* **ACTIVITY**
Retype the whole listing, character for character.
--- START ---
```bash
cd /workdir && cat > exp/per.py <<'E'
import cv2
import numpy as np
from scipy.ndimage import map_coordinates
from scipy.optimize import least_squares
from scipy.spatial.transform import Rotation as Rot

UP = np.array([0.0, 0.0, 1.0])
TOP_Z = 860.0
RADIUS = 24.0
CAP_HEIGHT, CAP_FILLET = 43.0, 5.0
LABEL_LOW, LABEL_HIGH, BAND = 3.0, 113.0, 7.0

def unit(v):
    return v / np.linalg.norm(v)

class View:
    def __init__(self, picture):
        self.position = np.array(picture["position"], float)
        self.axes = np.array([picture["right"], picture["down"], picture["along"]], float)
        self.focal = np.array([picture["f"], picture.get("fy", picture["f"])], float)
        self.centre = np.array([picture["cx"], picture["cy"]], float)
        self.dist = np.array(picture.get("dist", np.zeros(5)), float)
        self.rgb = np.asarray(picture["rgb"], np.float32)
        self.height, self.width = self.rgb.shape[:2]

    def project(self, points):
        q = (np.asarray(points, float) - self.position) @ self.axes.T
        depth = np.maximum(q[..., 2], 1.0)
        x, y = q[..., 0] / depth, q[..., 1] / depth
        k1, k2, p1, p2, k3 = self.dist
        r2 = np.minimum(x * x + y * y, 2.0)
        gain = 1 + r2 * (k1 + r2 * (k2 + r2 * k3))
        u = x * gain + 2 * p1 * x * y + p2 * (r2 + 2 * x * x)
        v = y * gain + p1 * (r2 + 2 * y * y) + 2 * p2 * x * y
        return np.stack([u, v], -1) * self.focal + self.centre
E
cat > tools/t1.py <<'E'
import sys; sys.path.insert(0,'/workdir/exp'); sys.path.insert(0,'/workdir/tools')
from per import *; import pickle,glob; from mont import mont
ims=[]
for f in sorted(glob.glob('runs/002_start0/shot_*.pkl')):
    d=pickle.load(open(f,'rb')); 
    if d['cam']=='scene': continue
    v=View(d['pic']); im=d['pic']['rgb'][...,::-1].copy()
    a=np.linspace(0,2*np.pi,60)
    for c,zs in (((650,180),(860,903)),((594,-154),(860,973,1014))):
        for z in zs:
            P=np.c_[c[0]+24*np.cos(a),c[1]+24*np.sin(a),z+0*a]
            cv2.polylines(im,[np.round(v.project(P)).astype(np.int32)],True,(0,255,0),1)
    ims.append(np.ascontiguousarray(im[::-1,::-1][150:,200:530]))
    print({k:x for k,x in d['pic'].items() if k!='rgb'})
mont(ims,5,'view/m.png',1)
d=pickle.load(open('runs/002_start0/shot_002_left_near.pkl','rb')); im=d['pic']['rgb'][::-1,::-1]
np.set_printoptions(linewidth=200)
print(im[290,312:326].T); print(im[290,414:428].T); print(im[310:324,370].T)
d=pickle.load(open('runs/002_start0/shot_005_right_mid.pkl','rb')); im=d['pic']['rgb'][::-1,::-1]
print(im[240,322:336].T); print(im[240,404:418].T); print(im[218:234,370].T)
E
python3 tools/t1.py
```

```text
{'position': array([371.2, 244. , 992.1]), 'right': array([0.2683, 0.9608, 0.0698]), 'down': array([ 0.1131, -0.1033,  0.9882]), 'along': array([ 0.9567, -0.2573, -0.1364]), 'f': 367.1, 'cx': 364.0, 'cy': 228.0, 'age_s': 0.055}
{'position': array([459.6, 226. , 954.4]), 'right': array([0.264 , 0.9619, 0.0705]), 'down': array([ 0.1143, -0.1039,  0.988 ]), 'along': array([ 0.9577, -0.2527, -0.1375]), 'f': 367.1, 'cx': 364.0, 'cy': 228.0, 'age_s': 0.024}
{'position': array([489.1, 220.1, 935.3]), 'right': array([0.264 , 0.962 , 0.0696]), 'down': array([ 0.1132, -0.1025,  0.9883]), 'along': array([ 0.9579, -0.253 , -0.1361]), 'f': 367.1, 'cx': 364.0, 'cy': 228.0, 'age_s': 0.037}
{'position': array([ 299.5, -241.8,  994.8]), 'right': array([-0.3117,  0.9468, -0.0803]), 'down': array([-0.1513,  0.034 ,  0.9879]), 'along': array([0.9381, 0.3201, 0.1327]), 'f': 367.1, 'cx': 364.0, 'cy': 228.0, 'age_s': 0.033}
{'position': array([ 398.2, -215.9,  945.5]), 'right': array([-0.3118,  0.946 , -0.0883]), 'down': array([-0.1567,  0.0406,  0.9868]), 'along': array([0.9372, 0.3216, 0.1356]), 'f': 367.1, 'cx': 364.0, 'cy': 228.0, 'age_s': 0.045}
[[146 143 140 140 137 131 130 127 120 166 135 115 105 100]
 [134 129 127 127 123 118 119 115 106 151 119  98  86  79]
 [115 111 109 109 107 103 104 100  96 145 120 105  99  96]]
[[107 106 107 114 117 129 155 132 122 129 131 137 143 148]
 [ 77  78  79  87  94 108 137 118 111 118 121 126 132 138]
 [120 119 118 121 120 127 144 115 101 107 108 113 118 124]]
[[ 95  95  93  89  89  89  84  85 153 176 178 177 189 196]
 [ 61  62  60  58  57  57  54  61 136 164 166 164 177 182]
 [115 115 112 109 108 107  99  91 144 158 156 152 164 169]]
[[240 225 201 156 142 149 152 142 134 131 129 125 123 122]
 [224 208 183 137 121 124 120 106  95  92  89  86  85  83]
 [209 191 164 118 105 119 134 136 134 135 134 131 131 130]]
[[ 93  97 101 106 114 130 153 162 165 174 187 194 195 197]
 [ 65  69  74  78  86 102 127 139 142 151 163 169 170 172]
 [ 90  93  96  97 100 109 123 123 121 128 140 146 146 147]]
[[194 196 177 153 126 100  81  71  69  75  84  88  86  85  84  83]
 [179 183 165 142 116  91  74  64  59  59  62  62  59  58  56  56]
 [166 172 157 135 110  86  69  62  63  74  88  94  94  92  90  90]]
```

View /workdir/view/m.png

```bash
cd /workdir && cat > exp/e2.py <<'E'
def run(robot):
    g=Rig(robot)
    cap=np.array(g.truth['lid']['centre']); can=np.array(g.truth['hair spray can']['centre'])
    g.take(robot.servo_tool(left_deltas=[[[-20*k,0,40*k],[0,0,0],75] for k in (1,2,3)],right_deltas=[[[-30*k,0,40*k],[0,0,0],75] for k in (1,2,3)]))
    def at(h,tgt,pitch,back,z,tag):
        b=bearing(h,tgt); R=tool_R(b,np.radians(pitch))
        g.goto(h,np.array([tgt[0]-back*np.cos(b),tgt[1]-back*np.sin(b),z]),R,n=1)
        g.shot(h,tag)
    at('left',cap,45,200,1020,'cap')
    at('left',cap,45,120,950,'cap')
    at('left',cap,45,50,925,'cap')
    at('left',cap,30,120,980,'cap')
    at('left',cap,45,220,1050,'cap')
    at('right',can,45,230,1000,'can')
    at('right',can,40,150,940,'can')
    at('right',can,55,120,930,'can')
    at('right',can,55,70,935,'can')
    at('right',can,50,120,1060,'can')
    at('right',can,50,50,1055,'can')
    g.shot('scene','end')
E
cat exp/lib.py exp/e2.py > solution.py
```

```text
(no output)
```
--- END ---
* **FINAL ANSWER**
```bash
cd /workdir && cat > exp/per.py <<'E'
import cv2
import numpy as np
from scipy.ndimage import map_coordinates
from scipy.optimize import least_squares
from scipy.spatial.transform import Rotation as Rot

UP = np.array([0.0, 0.0, 1.0])
TOP_Z = 860.0
RADIUS = 24.0
CAP_HEIGHT, CAP_FILLET = 43.0, 5.0
LABEL_LOW, LABEL_HIGH, BAND = 3.0, 113.0, 7.0

def unit(v):
    return v / np.linalg.norm(v)

class View:
    def __init__(self, picture):
        self.position = np.array(picture["position"], float)
        self.axes = np.array([picture["right"], picture["down"], picture["along"]], float)
        self.focal = np.array([picture["f"], picture.get("fy", picture["f"])], float)
        self.centre = np.array([picture["cx"], picture["cy"]], float)
        self.dist = np.array(picture.get("dist", np.zeros(5)), float)
        self.rgb = np.asarray(picture["rgb"], np.float32)
        self.height, self.width = self.rgb.shape[:2]

    def project(self, points):
        q = (np.asarray(points, float) - self.position) @ self.axes.T
        depth = np.maximum(q[..., 2], 1.0)
        x, y = q[..., 0] / depth, q[..., 1] / depth
        k1, k2, p1, p2, k3 = self.dist
        r2 = np.minimum(x * x + y * y, 2.0)
        gain = 1 + r2 * (k1 + r2 * (k2 + r2 * k3))
        u = x * gain + 2 * p1 * x * y + p2 * (r2 + 2 * x * x)
        v = y * gain + p1 * (r2 + 2 * y * y) + 2 * p2 * x * y
        return np.stack([u, v], -1) * self.focal + self.centre
E
cat > tools/t1.py <<'E'
import sys; sys.path.insert(0,'/workdir/exp'); sys.path.insert(0,'/workdir/tools')
from per import *; import pickle,glob; from mont import mont
ims=[]
for f in sorted(glob.glob('runs/002_start0/shot_*.pkl')):
    d=pickle.load(open(f,'rb')); 
    if d['cam']=='scene': continue
    v=View(d['pic']); im=d['pic']['rgb'][...,::-1].copy()
    a=np.linspace(0,2*np.pi,60)
    for c,zs in (((650,180),(860,903)),((594,-154),(860,973,1014))):
        for z in zs:
            P=np.c_[c[0]+24*np.cos(a),c[1]+24*np.sin(a),z+0*a]
            cv2.polylines(im,[np.round(v.project(P)).astype(np.int32)],True,(0,255,0),1)
    ims.append(np.ascontiguousarray(im[::-1,::-1][150:,200:530]))
    print({k:x for k,x in d['pic'].items() if k!='rgb'})
mont(ims,5,'view/m.png',1)
d=pickle.load(open('runs/002_start0/shot_002_left_near.pkl','rb')); im=d['pic']['rgb'][::-1,::-1]
np.set_printoptions(linewidth=200)
print(im[290,312:326].T); print(im[290,414:428].T); print(im[310:324,370].T)
d=pickle.load(open('runs/002_start0/shot_005_right_mid.pkl','rb')); im=d['pic']['rgb'][::-1,::-1]
print(im[240,322:336].T); print(im[240,404:418].T); print(im[218:234,370].T)
E
python3 tools/t1.py
```

```text
{'position': array([371.2, 244. , 992.1]), 'right': array([0.2683, 0.9608, 0.0698]), 'down': array([ 0.1131, -0.1033,  0.9882]), 'along': array([ 0.9567, -0.2573, -0.1364]), 'f': 367.1, 'cx': 364.0, 'cy': 228.0, 'age_s': 0.055}
{'position': array([459.6, 226. , 954.4]), 'right': array([0.264 , 0.9619, 0.0705]), 'down': array([ 0.1143, -0.1039,  0.988 ]), 'along': array([ 0.9577, -0.2527, -0.1375]), 'f': 367.1, 'cx': 364.0, 'cy': 228.0, 'age_s': 0.024}
{'position': array([489.1, 220.1, 935.3]), 'right': array([0.264 , 0.962 , 0.0696]), 'down': array([ 0.1132, -0.1025,  0.9883]), 'along': array([ 0.9579, -0.253 , -0.1361]), 'f': 367.1, 'cx': 364.0, 'cy': 228.0, 'age_s': 0.037}
{'position': array([ 299.5, -241.8,  994.8]), 'right': array([-0.3117,  0.9468, -0.0803]), 'down': array([-0.1513,  0.034 ,  0.9879]), 'along': array([0.9381, 0.3201, 0.1327]), 'f': 367.1, 'cx': 364.0, 'cy': 228.0, 'age_s': 0.033}
{'position': array([ 398.2, -215.9,  945.5]), 'right': array([-0.3118,  0.946 , -0.0883]), 'down': array([-0.1567,  0.0406,  0.9868]), 'along': array([0.9372, 0.3216, 0.1356]), 'f': 367.1, 'cx': 364.0, 'cy': 228.0, 'age_s': 0.045}
[[146 143 140 140 137 131 130 127 120 166 135 115 105 100]
 [134 129 127 127 123 118 119 115 106 151 119  98  86  79]
 [115 111 109 109 107 103 104 100  96 145 120 105  99  96]]
[[107 106 107 114 117 129 155 132 122 129 131 137 143 148]
 [ 77  78  79  87  94 108 137 118 111 118 121 126 132 138]
 [120 119 118 121 120 127 144 115 101 107 108 113 118 124]]
[[ 95  95  93  89  89  89  84  85 153 176 178 177 189 196]
 [ 61  62  60  58  57  57  54  61 136 164 166 164 177 182]
 [115 115 112 109 108 107  99  91 144 158 156 152 164 169]]
[[240 225 201 156 142 149 152 142 134 131 129 125 123 122]
 [224 208 183 137 121 124 120 106  95  92  89  86  85  83]
 [209 191 164 118 105 119 134 136 134 135 134 131 131 130]]
[[ 93  97 101 106 114 130 153 162 165 174 187 194 195 197]
 [ 65  69  74  78  86 102 127 139 142 151 163 169 170 172]
 [ 90  93  96  97 100 109 123 123 121 128 140 146 146 147]]
[[194 196 177 153 126 100  81  71  69  75  84  88  86  85  84  83]
 [179 183 165 142 116  91  74  64  59  59  62  62  59  58  56  56]
 [166 172 157 135 110  86  69  62  63  74  88  94  94  92  90  90]]
```

View /workdir/view/m.png

```bash
cd /workdir && cat > exp/e2.py <<'E'
def run(robot):
    g=Rig(robot)
    cap=np.array(g.truth['lid']['centre']); can=np.array(g.truth['hair spray can']['centre'])
    g.take(robot.servo_tool(left_deltas=[[[-20*k,0,40*k],[0,0,0],75] for k in (1,2,3)],right_deltas=[[[-30*k,0,40*k],[0,0,0],75] for k in (1,2,3)]))
    def at(h,tgt,pitch,back,z,tag):
        b=bearing(h,tgt); R=tool_R(b,np.radians(pitch))
        g.goto(h,np.array([tgt[0]-back*np.cos(b),tgt[1]-back*np.sin(b),z]),R,n=1)
        g.shot(h,tag)
    at('left',cap,45,200,1020,'cap')
    at('left',cap,45,120,950,'cap')
    at('left',cap,45,50,925,'cap')
    at('left',cap,30,120,980,'cap')
    at('left',cap,45,220,1050,'cap')
    at('right',can,45,230,1000,'can')
    at('right',can,40,150,940,'can')
    at('right',can,55,120,930,'can')
    at('right',can,55,70,935,'can')
    at('right',can,50,120,1060,'can')
    at('right',can,50,50,1055,'can')
    g.shot('scene','end')
E
cat exp/lib.py exp/e2.py > solution.py
```

```text
(no output)
```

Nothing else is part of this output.